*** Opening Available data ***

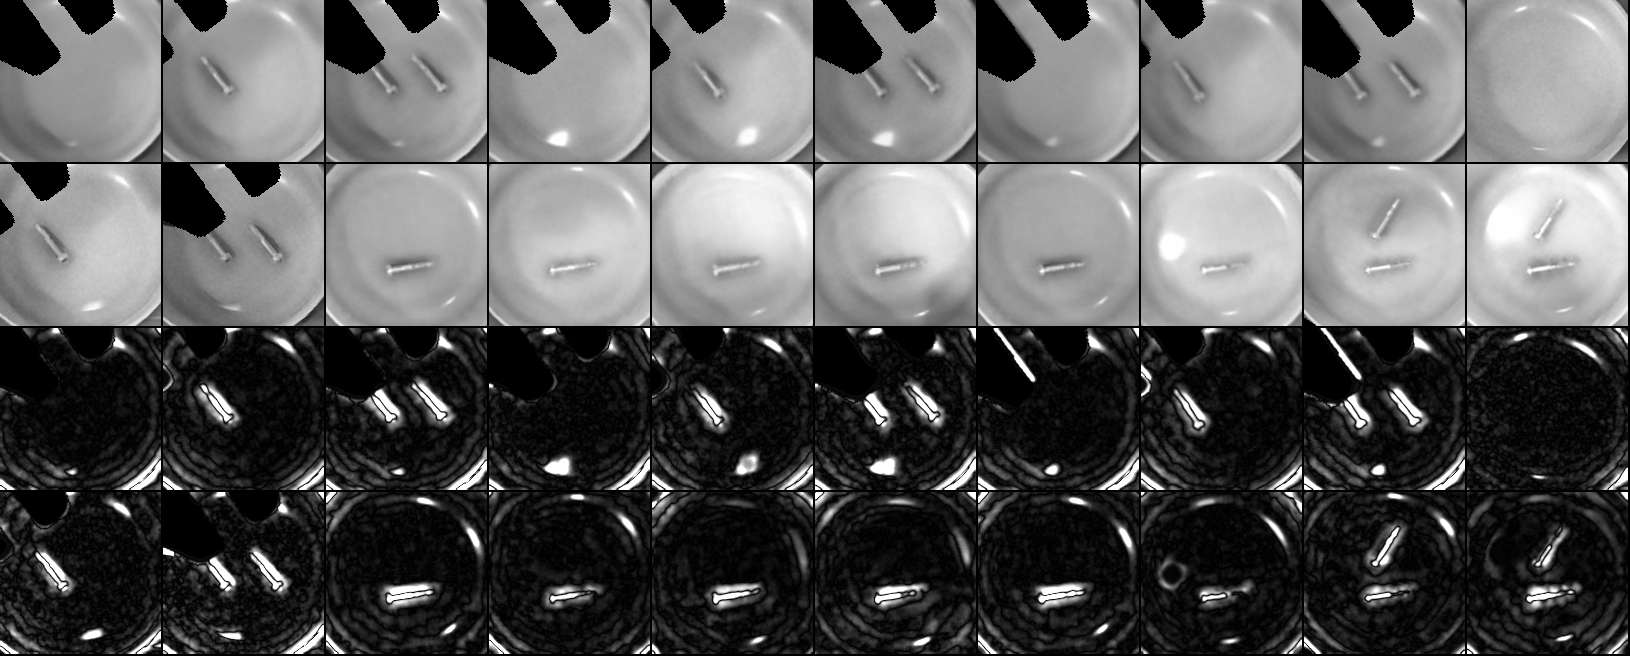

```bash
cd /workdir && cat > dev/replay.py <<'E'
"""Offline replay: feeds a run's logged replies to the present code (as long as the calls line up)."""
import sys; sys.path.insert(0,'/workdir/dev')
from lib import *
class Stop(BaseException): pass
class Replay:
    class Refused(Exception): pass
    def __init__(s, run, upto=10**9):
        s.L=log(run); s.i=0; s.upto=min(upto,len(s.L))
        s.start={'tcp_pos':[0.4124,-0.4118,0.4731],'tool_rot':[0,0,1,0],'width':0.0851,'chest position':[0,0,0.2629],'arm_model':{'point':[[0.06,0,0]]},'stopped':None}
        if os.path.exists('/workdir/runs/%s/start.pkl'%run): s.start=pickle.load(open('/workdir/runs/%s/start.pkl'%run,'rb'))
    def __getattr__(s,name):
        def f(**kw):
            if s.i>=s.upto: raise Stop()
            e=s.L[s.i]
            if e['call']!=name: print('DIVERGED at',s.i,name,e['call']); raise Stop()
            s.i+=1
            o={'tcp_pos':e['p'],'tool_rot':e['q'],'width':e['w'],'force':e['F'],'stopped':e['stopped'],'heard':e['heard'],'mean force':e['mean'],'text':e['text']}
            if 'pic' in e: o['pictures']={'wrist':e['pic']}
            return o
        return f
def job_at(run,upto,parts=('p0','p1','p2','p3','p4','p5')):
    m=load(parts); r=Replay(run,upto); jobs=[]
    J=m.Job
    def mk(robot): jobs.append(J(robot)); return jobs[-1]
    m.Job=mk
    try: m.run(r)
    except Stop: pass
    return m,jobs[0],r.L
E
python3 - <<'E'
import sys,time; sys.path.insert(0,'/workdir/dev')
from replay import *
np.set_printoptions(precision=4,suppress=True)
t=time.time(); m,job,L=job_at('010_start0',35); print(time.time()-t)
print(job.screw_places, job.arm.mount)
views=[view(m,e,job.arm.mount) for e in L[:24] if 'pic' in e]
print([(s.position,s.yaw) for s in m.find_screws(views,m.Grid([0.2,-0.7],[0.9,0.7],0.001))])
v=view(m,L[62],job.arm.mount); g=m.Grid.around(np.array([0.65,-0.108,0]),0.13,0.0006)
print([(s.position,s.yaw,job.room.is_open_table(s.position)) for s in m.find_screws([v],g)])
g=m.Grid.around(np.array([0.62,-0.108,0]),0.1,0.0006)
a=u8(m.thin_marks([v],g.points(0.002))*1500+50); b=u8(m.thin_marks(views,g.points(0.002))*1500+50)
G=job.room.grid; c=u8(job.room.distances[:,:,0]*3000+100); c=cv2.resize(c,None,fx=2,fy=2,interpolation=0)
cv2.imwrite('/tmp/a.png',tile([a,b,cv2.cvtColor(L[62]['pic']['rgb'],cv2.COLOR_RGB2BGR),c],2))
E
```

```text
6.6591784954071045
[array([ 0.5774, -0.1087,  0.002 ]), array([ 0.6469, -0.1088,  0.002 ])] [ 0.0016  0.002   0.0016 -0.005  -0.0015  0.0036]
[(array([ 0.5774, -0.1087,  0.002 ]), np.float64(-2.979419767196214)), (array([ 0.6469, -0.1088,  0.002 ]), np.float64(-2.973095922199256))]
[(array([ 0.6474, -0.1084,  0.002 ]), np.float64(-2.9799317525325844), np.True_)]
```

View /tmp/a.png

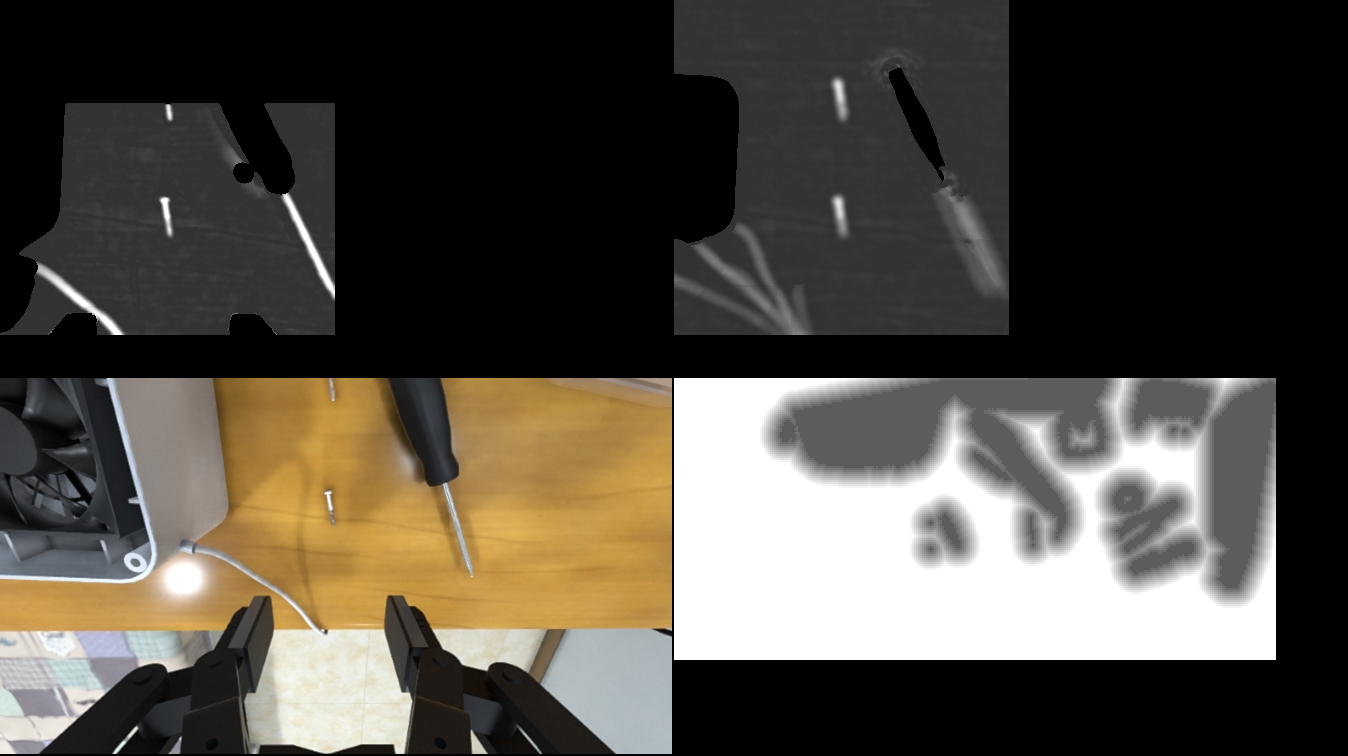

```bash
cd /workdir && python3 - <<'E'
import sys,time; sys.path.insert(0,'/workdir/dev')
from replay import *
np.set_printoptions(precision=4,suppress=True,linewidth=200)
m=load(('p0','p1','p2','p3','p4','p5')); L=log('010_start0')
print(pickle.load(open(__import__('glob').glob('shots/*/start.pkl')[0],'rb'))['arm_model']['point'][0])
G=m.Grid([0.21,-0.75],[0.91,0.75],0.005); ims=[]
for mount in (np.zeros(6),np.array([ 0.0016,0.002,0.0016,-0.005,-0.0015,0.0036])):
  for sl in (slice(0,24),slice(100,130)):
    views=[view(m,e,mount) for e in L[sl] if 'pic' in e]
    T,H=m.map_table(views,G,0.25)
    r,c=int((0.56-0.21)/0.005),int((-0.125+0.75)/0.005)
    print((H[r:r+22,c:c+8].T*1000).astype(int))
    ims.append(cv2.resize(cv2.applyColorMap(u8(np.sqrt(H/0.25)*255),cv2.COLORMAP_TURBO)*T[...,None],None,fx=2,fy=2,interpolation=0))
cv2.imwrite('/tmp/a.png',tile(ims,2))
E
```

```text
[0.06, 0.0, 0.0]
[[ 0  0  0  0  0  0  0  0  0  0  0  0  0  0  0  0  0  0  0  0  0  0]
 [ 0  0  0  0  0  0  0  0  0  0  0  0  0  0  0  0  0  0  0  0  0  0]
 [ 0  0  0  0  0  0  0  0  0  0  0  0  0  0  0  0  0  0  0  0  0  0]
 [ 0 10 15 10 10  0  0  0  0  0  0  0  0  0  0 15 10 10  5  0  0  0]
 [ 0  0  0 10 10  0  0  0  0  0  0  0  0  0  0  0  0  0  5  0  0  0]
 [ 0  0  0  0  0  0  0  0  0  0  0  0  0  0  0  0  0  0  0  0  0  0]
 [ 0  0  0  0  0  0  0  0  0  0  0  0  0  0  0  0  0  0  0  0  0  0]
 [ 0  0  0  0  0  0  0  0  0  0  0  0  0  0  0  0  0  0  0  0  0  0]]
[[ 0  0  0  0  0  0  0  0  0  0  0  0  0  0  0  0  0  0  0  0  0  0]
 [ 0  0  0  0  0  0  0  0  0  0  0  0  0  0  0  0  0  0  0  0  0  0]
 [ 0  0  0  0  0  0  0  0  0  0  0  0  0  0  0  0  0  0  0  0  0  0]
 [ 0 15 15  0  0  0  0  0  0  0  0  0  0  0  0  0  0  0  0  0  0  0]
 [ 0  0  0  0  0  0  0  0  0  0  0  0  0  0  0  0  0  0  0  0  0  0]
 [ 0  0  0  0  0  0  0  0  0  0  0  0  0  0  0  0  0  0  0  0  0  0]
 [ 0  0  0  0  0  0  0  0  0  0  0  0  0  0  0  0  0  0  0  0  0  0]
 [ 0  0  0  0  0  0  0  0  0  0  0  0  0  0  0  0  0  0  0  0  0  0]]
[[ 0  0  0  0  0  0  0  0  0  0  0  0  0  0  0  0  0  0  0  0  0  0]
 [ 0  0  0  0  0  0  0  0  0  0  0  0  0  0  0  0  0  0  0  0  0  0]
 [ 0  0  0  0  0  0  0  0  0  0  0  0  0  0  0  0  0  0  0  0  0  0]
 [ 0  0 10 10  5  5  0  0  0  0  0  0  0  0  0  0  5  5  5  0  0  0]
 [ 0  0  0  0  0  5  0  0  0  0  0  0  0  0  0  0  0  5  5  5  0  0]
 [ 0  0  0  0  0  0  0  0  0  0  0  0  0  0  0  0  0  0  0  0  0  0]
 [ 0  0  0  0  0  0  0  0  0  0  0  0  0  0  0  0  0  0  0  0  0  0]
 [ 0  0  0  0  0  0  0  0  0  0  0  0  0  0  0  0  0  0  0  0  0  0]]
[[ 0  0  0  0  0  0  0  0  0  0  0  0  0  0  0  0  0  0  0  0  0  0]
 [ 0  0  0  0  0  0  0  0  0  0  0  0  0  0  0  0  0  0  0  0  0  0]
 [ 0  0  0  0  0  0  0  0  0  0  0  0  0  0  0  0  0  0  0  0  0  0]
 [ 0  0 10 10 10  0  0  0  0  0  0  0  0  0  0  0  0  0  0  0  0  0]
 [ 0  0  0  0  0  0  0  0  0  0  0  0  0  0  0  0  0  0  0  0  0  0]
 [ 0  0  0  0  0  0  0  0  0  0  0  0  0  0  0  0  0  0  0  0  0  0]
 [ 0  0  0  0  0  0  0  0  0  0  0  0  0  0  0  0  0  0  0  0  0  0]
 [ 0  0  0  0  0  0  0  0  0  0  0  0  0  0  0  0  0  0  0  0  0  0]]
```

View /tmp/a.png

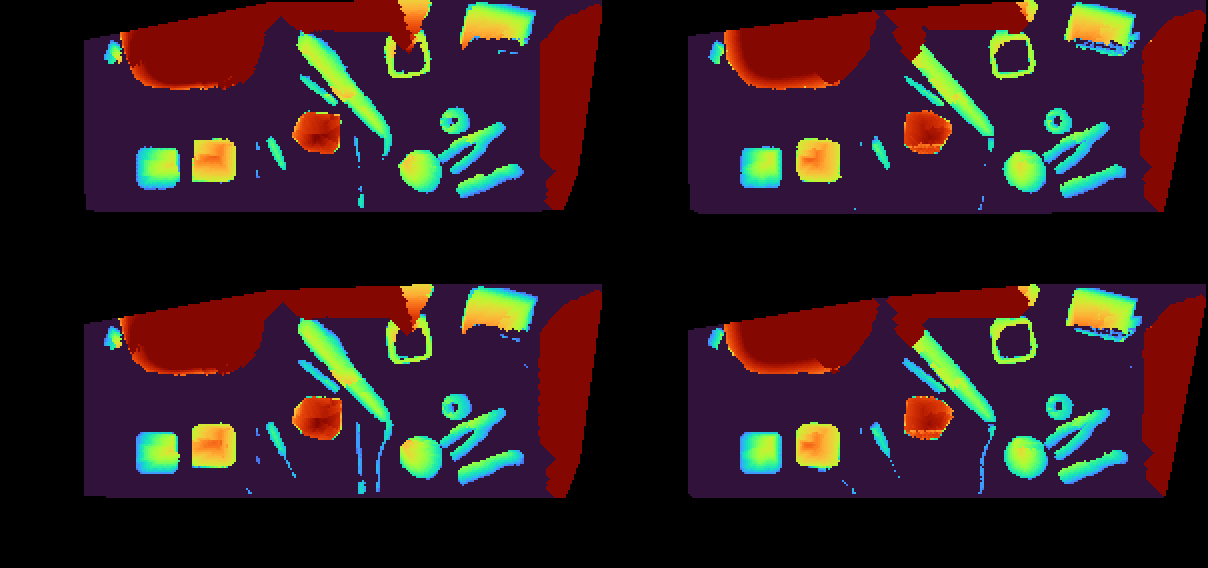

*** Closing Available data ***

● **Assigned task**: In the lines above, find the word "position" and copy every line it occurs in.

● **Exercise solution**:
        s.start={'tcp_pos':[0.4124,-0.4118,0.4731],'tool_rot':[0,0,1,0],'width':0.0851,'chest position':[0,0,0.2629],'arm_model':{'point':[[0.06,0,0]]},'stopped':None}
print([(s.position,s.yaw) for s in m.find_screws(views,m.Grid([0.2,-0.7],[0.9,0.7],0.001))])
print([(s.position,s.yaw,job.room.is_open_table(s.position)) for s in m.find_screws([v],g)])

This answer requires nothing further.